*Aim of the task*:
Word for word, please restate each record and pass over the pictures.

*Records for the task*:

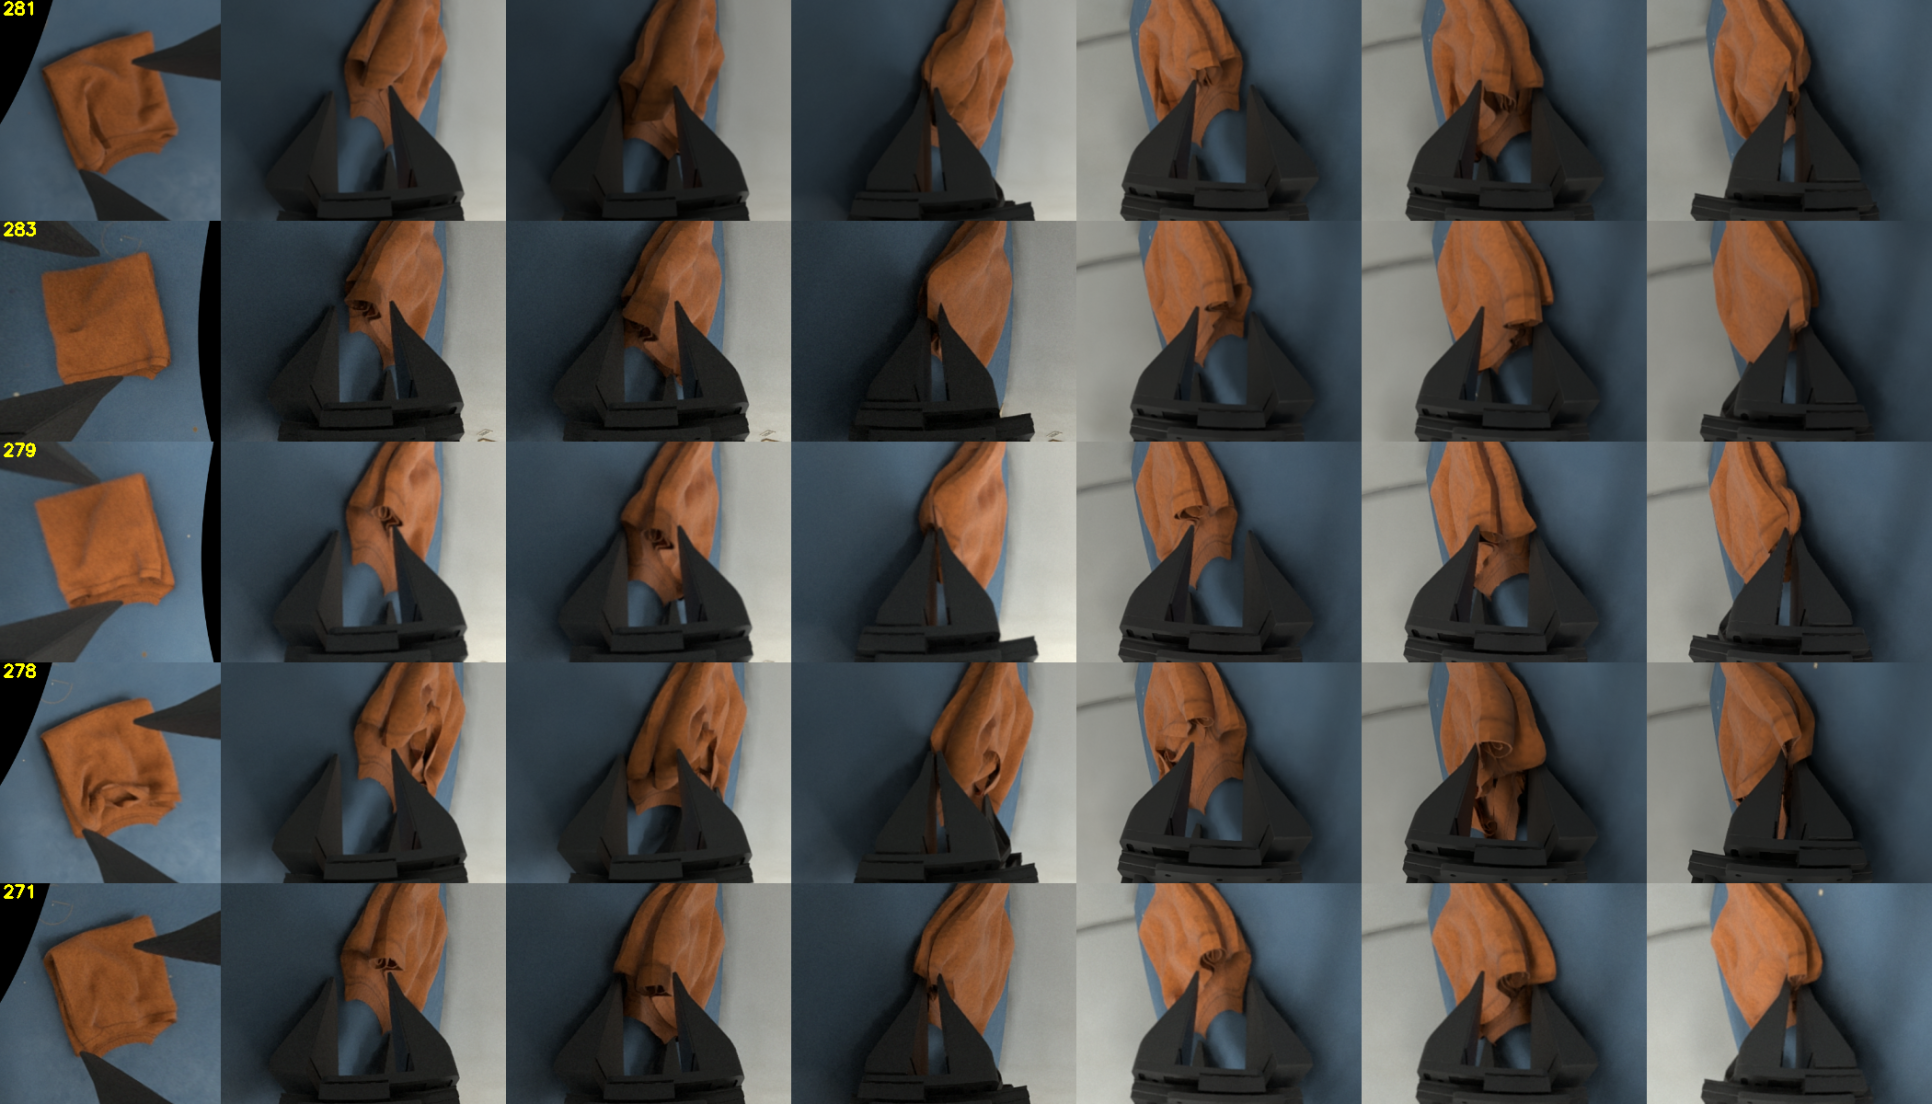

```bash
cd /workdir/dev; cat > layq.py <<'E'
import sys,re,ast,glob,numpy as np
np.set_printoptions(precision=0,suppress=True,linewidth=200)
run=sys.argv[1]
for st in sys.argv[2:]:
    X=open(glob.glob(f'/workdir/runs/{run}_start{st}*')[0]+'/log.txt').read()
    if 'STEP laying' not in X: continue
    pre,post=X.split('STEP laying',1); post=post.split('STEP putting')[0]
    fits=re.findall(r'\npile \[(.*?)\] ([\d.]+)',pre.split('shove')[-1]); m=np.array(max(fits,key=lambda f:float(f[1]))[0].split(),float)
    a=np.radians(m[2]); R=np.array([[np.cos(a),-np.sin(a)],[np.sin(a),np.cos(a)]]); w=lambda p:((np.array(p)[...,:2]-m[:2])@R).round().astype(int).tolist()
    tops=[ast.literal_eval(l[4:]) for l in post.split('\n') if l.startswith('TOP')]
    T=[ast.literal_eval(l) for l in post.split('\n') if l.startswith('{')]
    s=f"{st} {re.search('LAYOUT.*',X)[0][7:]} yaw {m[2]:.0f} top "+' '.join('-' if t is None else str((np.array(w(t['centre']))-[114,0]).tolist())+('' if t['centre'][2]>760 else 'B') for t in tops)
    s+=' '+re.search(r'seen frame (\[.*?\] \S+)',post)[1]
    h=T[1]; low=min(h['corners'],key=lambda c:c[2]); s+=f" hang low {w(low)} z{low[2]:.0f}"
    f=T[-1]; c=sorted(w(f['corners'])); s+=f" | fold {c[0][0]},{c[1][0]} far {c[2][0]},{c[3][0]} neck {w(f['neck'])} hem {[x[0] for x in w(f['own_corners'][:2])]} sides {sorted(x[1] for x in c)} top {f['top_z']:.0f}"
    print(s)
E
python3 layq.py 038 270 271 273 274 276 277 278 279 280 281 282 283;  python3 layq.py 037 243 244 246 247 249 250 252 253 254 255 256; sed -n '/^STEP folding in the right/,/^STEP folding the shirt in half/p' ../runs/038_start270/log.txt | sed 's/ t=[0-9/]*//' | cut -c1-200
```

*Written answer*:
```bash
cd /workdir/dev; cat > layq.py <<'E'
import sys,re,ast,glob,numpy as np
np.set_printoptions(precision=0,suppress=True,linewidth=200)
run=sys.argv[1]
for st in sys.argv[2:]:
    X=open(glob.glob(f'/workdir/runs/{run}_start{st}*')[0]+'/log.txt').read()
    if 'STEP laying' not in X: continue
    pre,post=X.split('STEP laying',1); post=post.split('STEP putting')[0]
    fits=re.findall(r'\npile \[(.*?)\] ([\d.]+)',pre.split('shove')[-1]); m=np.array(max(fits,key=lambda f:float(f[1]))[0].split(),float)
    a=np.radians(m[2]); R=np.array([[np.cos(a),-np.sin(a)],[np.sin(a),np.cos(a)]]); w=lambda p:((np.array(p)[...,:2]-m[:2])@R).round().astype(int).tolist()
    tops=[ast.literal_eval(l[4:]) for l in post.split('\n') if l.startswith('TOP')]
    T=[ast.literal_eval(l) for l in post.split('\n') if l.startswith('{')]
    s=f"{st} {re.search('LAYOUT.*',X)[0][7:]} yaw {m[2]:.0f} top "+' '.join('-' if t is None else str((np.array(w(t['centre']))-[114,0]).tolist())+('' if t['centre'][2]>760 else 'B') for t in tops)
    s+=' '+re.search(r'seen frame (\[.*?\] \S+)',post)[1]
    h=T[1]; low=min(h['corners'],key=lambda c:c[2]); s+=f" hang low {w(low)} z{low[2]:.0f}"
    f=T[-1]; c=sorted(w(f['corners'])); s+=f" | fold {c[0][0]},{c[1][0]} far {c[2][0]},{c[3][0]} neck {w(f['neck'])} hem {[x[0] for x in w(f['own_corners'][:2])]} sides {sorted(x[1] for x in c)} top {f['top_z']:.0f}"
    print(s)
E
python3 layq.py 038 270 271 273 274 276 277 278 279 280 281 282 283;  python3 layq.py 037 243 244 246 247 249 250 252 253 254 255 256; sed -n '/^STEP folding in the right/,/^STEP folding the shirt in half/p' ../runs/038_start270/log.txt | sed 's/ t=[0-9/]*//' | cut -c1-200
```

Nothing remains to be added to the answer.